Bananas Foster with Coffee Rum Ice Cream
Created in 1951 at Brennan's Restaurant in the heart of New Orleans' French Quarter, this dessert has long been a favorite. We've tweaked certain traditions - the classic recipe calls for banana liqueur, but we prefer this all-rum version. We also love the taste of bananas and coffee, so we use our Coffee Rum Ice Cream, instead of the traditional vanilla.

Nutrition
Calories: 630 kcalCarbohydrates: 69 gProtein: 3 gFat: 37 gSaturated Fat: 23 gCholesterol: 125 mgSodium: 50 mgFiber: 2 gSugar: 53 gVitamin A: 14.4 IUIron: 6 mg
Ingredients
- 4 firm ripe bananas, peeled
- ¼ cup unsalted butter
- ½ cup packed dark brown sugar
- ½ teaspoon cinnamon ground
- 3 tablespoon dark rum
- 1 pint Coffee Rum Ice Cream-or vanilla ice cream
Instructions
- 1. Cut bananas in half across and then lengthwise. Melt butter in a large nonstick skillet over medium-high heat. Add brown sugar and cinnamon and cook, stirring, until sugar dissolves, about 2 minutes; mixture should combine and just begin to bubble. Add bananas, turning to cook on both sides until they start to soften slightly and brown, about 2 minutes.

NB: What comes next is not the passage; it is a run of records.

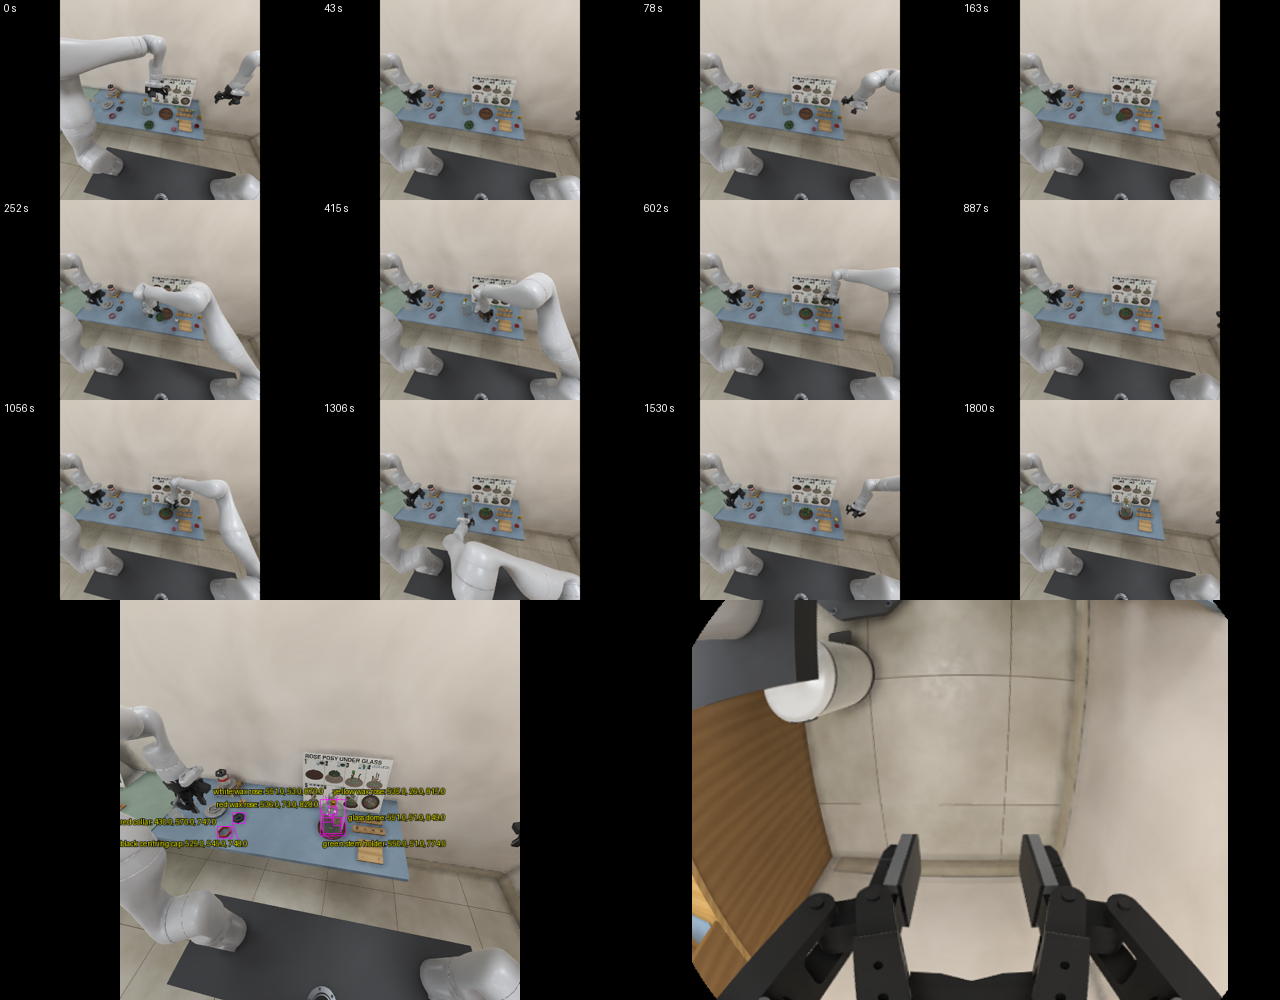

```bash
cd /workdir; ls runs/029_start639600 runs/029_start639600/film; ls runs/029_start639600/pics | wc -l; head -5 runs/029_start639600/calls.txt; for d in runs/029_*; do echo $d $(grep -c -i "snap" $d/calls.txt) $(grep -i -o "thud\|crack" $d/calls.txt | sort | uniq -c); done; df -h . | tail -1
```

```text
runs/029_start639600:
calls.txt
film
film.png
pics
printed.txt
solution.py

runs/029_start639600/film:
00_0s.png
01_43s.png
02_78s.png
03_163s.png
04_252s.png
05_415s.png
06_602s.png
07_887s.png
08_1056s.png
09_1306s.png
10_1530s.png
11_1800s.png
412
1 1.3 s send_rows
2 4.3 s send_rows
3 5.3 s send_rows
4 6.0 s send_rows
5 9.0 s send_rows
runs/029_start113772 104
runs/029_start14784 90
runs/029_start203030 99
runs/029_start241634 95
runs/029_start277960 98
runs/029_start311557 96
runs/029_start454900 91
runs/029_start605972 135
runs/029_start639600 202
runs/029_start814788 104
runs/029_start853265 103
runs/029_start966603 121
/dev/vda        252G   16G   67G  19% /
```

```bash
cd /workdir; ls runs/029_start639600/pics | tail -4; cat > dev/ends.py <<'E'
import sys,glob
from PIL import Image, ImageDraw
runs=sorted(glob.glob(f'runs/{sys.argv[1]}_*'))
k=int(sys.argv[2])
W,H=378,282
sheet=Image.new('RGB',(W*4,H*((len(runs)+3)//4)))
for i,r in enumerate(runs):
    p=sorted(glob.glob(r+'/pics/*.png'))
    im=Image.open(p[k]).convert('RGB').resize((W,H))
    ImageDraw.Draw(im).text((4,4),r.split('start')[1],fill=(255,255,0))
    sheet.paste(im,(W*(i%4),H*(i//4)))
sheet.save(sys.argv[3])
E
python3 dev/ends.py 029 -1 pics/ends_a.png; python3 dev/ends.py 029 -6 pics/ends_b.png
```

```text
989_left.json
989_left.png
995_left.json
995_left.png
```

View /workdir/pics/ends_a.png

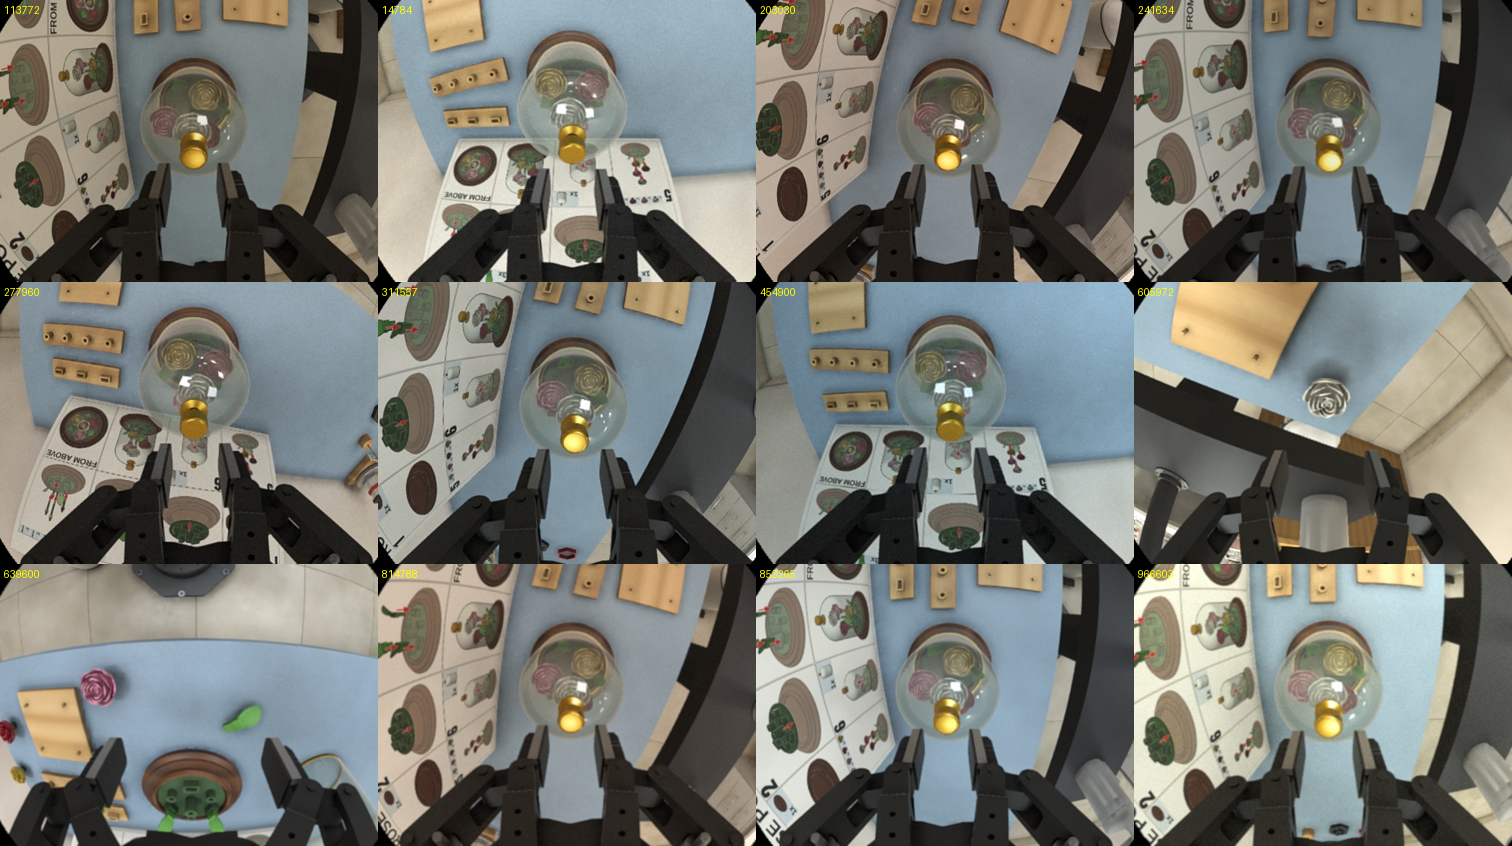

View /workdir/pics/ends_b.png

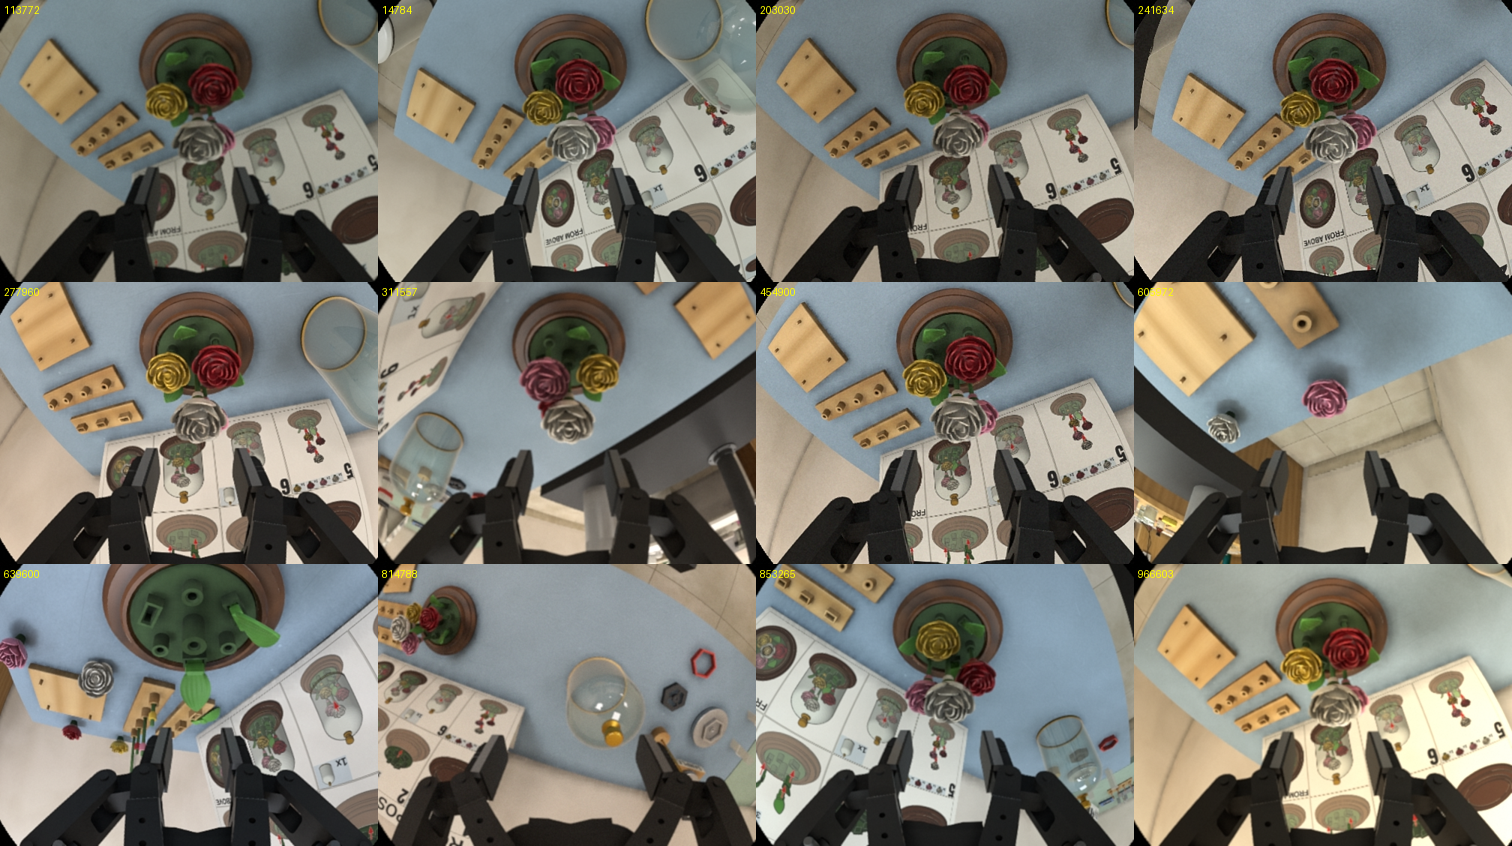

- 2. Carefully add rum and shake pan back and forth to warm. The alcohol may ignite spontaneously from the heat; if it doesn't, and if you'd like a flame, use a long fireplace match to light and flame the alcohol. Shake pan bake and forth, basting bananas with sauce, until flame goes out.
- 3. Gently lift bananas from pan and place four pieces each in four shallow bowls. Divide ice cream among bowls and spoon sauce over ice cream and bananas. Serve immediately.